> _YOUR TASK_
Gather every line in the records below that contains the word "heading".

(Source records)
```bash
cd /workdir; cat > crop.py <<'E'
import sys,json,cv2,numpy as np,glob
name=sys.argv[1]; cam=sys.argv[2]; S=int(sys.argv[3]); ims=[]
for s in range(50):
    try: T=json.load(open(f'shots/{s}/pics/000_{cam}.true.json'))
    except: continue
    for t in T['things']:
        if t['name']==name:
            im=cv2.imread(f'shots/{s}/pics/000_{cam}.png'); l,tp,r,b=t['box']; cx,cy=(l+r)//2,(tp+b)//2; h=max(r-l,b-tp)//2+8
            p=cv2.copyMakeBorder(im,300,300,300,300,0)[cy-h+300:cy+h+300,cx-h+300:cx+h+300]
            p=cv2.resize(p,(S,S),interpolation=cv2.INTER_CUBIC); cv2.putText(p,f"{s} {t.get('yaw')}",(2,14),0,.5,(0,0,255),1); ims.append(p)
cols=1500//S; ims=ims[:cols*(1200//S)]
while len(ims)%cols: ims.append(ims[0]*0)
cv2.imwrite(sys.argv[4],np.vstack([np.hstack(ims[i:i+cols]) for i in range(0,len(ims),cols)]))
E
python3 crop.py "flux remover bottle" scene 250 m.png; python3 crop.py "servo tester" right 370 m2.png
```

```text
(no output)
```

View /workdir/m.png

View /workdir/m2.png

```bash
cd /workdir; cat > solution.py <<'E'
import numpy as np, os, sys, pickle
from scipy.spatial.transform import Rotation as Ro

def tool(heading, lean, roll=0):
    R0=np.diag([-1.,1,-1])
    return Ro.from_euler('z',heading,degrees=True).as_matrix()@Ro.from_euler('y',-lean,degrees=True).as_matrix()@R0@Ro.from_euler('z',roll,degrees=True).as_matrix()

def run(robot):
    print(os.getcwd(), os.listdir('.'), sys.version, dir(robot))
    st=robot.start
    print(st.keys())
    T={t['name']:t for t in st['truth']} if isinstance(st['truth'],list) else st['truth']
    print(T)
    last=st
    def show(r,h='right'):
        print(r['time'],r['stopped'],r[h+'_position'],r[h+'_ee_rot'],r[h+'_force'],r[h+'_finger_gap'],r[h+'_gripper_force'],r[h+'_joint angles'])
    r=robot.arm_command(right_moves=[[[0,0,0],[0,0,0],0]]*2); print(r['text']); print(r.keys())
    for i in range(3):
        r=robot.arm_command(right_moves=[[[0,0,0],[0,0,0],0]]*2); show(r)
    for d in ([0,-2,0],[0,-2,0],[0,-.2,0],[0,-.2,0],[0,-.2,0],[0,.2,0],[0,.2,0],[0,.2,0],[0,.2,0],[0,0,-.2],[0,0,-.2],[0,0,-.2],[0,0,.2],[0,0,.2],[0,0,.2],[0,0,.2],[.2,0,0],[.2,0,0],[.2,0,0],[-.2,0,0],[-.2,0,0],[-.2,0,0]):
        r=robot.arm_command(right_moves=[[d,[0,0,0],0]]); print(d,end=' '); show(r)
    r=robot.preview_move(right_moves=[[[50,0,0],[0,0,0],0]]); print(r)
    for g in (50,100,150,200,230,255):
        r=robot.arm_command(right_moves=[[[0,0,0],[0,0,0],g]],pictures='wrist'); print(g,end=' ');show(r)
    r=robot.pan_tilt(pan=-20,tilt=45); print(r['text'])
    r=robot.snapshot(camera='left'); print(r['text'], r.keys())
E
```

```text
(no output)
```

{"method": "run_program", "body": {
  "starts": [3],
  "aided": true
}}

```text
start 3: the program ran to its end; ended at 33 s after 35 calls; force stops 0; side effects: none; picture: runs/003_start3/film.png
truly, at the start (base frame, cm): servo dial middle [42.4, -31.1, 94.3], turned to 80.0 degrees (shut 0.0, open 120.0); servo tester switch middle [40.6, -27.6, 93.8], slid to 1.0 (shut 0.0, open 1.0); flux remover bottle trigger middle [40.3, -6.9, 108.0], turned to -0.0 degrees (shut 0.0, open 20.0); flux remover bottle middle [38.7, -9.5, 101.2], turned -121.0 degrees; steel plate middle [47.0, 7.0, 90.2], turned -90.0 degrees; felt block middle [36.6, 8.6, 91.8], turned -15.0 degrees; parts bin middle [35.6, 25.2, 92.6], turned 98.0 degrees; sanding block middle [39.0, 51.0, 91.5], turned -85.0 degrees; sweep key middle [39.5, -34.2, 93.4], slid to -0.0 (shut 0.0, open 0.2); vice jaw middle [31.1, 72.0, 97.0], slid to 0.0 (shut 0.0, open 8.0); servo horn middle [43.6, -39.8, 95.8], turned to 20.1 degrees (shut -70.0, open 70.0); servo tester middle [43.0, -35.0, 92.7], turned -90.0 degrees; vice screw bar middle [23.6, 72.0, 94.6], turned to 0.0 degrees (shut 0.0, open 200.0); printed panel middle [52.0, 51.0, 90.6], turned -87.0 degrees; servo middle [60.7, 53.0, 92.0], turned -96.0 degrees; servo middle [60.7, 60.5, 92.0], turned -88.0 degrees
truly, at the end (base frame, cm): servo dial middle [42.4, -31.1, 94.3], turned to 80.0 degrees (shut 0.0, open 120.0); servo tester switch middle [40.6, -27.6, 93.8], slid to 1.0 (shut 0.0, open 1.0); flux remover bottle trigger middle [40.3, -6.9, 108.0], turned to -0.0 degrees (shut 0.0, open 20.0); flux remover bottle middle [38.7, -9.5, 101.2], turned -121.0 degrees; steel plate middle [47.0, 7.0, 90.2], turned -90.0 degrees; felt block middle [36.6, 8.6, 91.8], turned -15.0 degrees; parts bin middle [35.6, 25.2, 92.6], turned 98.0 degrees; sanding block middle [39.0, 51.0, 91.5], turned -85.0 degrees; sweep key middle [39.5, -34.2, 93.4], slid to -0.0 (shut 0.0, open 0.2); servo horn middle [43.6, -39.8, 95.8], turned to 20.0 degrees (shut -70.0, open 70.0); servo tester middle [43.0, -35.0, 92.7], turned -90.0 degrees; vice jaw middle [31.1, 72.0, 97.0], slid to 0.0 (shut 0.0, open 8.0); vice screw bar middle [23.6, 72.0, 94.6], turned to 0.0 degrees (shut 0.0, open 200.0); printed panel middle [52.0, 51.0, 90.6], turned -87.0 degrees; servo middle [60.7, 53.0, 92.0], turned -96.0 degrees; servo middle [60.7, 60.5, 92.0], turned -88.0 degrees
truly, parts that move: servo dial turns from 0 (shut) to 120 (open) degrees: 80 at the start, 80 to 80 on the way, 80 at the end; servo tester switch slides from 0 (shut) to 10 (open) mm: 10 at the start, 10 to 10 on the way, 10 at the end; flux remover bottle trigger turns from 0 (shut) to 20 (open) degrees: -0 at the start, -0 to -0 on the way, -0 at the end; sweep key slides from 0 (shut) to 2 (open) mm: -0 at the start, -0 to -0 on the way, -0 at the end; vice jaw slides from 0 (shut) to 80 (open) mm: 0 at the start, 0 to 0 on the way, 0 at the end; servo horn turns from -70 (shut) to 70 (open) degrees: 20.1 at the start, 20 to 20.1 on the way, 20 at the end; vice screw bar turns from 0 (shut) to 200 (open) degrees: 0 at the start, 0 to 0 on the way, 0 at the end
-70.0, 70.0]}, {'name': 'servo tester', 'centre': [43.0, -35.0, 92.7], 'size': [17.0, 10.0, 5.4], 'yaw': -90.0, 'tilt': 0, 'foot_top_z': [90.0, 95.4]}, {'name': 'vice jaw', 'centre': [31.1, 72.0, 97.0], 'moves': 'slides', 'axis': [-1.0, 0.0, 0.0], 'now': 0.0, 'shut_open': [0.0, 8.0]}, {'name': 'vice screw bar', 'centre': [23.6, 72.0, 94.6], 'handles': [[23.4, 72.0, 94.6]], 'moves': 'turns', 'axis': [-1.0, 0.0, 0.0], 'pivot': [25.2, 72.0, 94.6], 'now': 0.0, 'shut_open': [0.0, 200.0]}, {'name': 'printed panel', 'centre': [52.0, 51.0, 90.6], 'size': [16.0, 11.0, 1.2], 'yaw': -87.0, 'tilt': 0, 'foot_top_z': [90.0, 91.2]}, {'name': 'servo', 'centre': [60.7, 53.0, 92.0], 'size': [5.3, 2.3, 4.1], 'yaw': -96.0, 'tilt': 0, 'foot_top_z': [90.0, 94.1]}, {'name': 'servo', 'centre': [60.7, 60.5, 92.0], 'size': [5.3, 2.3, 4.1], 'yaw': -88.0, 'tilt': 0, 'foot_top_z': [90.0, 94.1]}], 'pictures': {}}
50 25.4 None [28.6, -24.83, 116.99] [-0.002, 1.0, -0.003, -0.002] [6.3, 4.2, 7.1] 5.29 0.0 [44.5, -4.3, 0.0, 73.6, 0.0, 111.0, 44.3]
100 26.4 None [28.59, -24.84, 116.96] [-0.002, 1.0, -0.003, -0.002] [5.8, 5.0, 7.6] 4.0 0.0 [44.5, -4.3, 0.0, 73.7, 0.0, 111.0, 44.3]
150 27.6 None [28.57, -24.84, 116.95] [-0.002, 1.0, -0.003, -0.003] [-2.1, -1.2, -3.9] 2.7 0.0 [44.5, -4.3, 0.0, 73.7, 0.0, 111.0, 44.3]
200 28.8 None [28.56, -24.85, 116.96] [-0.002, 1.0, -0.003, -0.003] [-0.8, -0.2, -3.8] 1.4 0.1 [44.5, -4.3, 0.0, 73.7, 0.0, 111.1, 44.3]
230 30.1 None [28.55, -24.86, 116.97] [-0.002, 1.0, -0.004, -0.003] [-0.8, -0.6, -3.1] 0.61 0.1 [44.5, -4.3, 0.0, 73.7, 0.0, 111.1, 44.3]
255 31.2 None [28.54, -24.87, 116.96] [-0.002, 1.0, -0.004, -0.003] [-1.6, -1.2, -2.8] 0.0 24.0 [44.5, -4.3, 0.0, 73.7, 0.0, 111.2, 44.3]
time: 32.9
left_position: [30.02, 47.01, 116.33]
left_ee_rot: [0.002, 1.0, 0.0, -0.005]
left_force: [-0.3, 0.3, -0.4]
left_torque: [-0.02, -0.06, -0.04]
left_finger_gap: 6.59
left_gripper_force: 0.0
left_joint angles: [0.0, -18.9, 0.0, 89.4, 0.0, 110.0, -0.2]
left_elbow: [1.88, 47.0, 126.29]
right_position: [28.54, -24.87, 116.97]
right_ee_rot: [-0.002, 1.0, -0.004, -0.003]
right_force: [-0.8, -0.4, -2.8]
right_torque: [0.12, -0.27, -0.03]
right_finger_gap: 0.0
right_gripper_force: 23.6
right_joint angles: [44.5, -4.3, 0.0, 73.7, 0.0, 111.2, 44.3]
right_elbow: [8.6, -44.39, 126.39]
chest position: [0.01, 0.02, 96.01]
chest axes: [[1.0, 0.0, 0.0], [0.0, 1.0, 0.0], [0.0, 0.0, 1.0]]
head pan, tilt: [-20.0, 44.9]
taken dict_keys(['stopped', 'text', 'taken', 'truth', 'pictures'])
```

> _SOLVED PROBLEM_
def tool(heading, lean, roll=0):
    return Ro.from_euler('z',heading,degrees=True).as_matrix()@Ro.from_euler('y',-lean,degrees=True).as_matrix()@R0@Ro.from_euler('z',roll,degrees=True).as_matrix()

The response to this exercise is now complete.